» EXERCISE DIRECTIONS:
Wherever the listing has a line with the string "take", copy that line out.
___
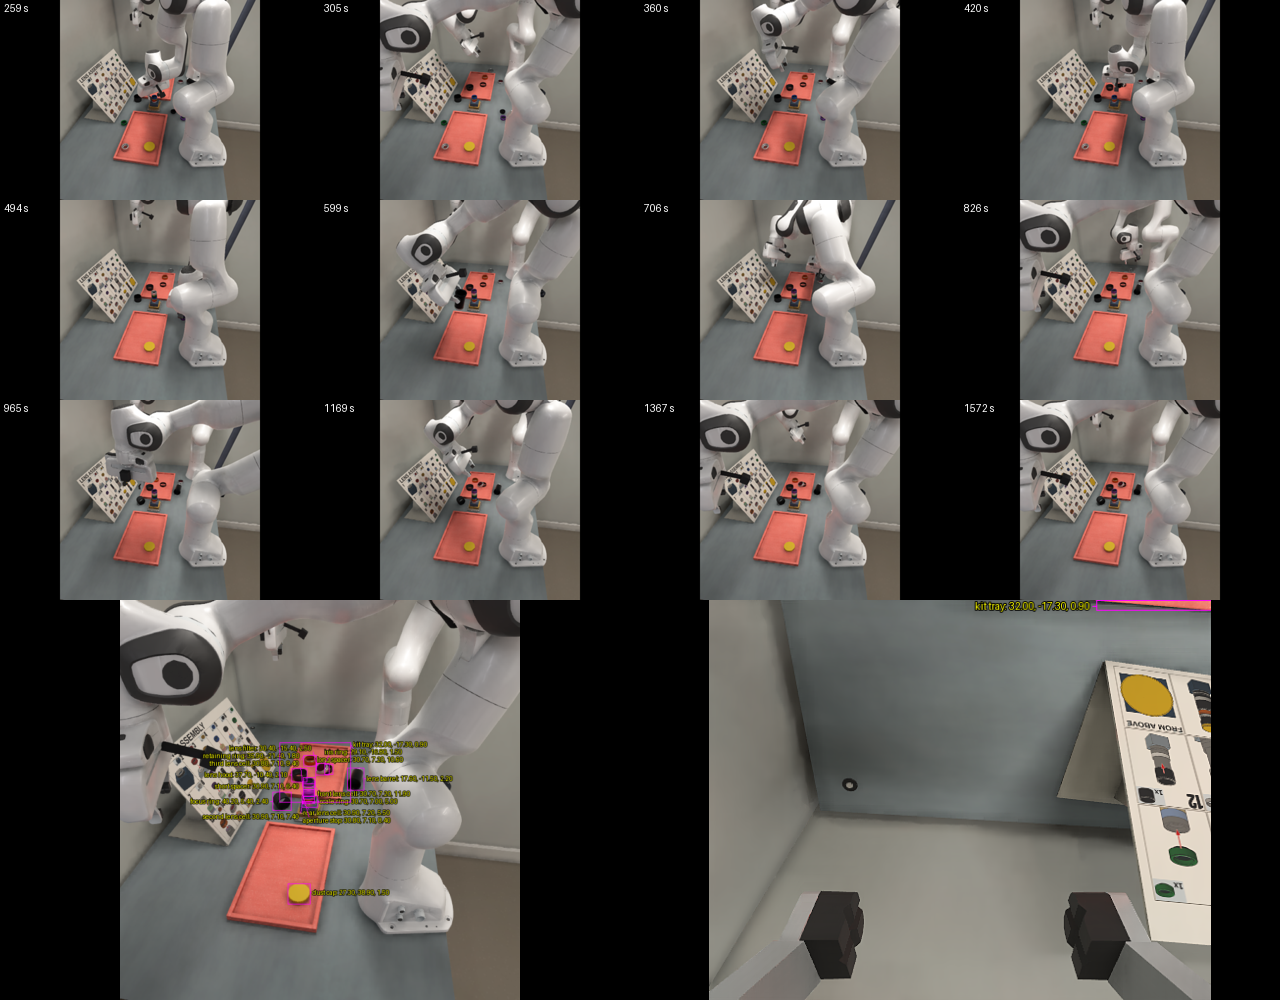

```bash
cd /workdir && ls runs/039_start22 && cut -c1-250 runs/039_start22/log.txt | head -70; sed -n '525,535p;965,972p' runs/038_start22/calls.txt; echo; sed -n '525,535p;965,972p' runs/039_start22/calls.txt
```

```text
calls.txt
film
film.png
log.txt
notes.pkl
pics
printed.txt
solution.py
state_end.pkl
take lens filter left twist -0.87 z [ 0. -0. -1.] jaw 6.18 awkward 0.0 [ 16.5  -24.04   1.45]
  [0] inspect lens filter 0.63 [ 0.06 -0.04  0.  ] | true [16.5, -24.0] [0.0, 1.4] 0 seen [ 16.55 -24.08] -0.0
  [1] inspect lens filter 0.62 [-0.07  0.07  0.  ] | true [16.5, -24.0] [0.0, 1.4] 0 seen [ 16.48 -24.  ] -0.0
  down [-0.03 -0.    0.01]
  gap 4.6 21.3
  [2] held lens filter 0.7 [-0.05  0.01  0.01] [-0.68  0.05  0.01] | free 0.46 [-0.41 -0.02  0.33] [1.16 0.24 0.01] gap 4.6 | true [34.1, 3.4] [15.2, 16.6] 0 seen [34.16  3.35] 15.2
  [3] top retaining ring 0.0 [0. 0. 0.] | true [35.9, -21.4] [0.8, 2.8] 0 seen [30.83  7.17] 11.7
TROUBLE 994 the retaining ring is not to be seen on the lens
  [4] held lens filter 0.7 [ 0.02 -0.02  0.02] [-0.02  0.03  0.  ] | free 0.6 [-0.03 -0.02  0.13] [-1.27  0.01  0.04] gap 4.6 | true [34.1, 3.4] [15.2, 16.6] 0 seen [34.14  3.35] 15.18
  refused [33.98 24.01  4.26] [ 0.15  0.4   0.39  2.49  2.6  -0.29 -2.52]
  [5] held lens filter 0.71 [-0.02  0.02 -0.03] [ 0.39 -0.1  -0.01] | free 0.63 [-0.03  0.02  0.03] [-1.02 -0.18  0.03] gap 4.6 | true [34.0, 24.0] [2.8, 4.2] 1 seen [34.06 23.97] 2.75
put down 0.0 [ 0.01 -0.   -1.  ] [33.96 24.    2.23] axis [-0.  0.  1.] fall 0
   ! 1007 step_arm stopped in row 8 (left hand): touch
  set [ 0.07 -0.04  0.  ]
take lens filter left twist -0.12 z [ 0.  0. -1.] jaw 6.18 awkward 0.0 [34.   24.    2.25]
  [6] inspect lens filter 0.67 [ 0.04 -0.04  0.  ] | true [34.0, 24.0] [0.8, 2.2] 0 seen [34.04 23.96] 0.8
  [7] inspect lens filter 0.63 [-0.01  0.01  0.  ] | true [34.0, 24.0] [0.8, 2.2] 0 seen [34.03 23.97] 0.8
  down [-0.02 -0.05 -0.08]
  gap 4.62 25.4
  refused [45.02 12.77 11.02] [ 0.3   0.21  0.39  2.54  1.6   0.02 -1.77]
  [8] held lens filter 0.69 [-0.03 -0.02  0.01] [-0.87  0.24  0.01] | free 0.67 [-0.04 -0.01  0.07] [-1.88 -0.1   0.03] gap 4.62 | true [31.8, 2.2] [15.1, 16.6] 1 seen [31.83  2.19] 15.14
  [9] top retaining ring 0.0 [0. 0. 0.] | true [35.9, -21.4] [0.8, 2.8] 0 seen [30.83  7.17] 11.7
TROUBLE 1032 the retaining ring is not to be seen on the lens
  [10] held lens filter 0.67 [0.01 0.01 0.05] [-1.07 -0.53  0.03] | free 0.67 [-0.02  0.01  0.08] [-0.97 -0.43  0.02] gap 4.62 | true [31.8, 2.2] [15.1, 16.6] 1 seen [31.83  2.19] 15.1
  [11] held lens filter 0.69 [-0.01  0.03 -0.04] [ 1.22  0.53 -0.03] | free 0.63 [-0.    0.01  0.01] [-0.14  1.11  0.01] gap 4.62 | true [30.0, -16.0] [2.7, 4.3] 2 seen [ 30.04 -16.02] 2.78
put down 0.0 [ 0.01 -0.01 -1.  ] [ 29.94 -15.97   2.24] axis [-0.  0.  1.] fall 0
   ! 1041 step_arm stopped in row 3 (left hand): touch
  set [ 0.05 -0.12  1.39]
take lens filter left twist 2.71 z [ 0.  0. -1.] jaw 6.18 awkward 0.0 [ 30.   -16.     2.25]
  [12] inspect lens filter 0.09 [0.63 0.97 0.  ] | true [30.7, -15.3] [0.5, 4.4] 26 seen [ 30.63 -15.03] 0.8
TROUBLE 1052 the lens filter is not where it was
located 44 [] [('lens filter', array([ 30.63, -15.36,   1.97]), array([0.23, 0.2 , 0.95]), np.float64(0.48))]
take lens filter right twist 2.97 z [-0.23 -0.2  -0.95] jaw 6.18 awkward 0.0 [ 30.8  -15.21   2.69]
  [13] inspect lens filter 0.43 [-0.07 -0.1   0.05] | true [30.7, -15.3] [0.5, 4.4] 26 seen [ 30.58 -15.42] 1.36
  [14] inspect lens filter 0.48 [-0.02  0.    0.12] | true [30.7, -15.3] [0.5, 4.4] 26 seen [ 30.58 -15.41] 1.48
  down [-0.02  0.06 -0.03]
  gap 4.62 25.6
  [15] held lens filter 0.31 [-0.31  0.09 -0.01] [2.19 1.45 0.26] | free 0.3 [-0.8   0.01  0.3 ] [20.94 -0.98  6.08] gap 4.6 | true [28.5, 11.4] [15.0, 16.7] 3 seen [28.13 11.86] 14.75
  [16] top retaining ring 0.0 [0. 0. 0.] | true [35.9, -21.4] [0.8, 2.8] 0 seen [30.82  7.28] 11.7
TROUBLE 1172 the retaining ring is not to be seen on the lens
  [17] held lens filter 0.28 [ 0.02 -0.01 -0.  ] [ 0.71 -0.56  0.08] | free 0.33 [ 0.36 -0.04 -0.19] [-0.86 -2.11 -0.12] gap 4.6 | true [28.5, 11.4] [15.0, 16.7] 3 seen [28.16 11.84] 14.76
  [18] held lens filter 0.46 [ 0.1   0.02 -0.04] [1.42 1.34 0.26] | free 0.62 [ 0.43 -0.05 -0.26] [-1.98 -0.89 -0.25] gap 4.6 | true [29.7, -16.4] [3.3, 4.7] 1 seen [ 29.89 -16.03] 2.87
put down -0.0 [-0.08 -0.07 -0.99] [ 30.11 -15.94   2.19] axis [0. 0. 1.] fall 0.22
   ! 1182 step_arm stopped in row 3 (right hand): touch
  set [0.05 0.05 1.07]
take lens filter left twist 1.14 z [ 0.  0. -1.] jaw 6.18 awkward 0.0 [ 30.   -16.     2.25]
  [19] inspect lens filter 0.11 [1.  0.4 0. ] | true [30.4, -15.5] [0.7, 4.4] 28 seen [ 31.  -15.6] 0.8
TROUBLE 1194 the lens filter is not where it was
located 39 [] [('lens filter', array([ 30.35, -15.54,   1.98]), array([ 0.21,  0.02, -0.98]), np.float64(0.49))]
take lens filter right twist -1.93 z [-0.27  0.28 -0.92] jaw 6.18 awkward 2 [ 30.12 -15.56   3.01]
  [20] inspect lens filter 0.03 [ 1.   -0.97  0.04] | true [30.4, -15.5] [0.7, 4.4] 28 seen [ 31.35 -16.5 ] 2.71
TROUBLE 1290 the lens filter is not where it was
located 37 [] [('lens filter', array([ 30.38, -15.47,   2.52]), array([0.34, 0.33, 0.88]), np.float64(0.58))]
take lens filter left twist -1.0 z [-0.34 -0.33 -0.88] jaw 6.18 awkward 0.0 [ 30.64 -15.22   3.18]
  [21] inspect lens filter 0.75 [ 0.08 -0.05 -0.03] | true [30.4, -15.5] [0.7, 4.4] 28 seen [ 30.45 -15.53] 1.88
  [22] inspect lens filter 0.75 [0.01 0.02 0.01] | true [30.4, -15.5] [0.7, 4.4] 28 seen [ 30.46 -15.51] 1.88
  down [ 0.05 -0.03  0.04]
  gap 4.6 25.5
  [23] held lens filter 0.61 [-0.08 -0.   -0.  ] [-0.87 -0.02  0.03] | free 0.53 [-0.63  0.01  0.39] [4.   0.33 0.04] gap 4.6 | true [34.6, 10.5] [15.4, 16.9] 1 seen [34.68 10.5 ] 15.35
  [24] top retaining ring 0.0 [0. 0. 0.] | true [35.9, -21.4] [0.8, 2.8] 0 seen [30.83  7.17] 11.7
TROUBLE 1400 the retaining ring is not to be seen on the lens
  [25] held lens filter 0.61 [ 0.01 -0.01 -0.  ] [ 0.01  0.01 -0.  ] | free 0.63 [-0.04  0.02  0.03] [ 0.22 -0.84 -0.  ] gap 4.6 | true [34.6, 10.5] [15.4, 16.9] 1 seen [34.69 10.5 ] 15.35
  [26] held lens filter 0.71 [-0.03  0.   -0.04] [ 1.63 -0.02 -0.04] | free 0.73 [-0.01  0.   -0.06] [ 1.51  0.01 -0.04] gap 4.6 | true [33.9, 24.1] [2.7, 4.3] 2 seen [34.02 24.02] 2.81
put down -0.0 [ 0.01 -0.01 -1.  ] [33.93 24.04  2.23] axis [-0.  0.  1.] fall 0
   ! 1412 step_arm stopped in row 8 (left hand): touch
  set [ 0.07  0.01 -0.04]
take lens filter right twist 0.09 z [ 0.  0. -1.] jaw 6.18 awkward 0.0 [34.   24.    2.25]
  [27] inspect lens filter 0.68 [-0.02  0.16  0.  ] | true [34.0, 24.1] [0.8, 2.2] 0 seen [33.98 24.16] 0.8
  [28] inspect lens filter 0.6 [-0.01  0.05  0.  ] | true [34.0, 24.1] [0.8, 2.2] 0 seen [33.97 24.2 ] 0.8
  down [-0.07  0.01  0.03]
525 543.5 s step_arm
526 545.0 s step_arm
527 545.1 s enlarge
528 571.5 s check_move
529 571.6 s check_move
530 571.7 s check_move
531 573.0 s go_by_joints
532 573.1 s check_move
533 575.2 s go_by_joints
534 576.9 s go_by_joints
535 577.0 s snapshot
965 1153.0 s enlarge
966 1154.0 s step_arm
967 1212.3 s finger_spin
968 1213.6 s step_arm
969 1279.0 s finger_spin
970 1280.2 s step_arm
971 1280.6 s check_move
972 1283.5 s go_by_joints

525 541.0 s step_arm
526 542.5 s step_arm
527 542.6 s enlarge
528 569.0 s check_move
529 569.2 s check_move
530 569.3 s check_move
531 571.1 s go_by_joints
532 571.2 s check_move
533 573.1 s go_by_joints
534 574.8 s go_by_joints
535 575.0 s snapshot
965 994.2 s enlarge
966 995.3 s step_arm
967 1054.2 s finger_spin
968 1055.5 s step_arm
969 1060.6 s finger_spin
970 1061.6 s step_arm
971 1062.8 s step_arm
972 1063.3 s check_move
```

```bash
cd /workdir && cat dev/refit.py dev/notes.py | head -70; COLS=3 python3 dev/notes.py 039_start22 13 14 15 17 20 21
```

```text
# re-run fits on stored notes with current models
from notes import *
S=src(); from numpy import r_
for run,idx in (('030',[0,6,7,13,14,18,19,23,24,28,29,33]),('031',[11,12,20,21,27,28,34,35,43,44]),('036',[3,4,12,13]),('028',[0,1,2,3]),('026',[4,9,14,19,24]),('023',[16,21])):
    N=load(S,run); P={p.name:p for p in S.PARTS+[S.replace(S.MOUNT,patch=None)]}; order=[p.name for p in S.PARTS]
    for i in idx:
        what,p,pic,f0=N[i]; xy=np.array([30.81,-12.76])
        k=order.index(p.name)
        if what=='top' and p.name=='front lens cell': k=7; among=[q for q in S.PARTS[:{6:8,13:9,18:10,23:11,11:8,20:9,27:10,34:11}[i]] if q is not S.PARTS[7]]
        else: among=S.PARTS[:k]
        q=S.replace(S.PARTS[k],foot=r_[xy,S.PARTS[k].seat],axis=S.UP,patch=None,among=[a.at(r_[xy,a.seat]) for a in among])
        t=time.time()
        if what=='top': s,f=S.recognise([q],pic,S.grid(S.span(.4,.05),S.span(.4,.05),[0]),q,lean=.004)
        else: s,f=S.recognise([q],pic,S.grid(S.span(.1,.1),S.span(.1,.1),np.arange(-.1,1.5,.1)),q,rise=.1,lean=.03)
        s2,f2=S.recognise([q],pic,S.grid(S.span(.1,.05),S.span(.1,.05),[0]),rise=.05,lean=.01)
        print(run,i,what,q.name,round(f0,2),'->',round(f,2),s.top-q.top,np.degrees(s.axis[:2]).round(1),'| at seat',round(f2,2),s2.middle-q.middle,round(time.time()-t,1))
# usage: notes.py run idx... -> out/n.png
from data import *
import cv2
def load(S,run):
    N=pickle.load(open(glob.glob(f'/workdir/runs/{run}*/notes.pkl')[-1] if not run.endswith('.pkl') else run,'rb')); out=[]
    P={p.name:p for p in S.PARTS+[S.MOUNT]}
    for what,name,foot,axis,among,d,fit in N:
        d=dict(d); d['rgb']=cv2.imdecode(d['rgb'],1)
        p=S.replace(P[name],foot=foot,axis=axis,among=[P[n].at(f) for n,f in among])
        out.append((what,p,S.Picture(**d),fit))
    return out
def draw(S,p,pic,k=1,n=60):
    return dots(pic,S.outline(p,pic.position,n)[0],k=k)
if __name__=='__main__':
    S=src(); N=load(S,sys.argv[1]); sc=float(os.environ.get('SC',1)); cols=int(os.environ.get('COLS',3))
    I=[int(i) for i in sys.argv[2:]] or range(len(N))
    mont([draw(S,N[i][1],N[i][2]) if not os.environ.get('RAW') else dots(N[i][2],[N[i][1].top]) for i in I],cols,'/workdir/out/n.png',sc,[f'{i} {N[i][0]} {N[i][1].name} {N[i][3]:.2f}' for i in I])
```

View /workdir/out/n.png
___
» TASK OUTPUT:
take lens filter left twist -0.87 z [ 0. -0. -1.] jaw 6.18 awkward 0.0 [ 16.5  -24.04   1.45]
take lens filter left twist -0.12 z [ 0.  0. -1.] jaw 6.18 awkward 0.0 [34.   24.    2.25]
take lens filter left twist 2.71 z [ 0.  0. -1.] jaw 6.18 awkward 0.0 [ 30.   -16.     2.25]
take lens filter right twist 2.97 z [-0.23 -0.2  -0.95] jaw 6.18 awkward 0.0 [ 30.8  -15.21   2.69]
take lens filter left twist 1.14 z [ 0.  0. -1.] jaw 6.18 awkward 0.0 [ 30.   -16.     2.25]
take lens filter right twist -1.93 z [-0.27  0.28 -0.92] jaw 6.18 awkward 2 [ 30.12 -15.56   3.01]
take lens filter left twist -1.0 z [-0.34 -0.33 -0.88] jaw 6.18 awkward 0.0 [ 30.64 -15.22   3.18]
take lens filter right twist 0.09 z [ 0.  0. -1.] jaw 6.18 awkward 0.0 [34.   24.    2.25]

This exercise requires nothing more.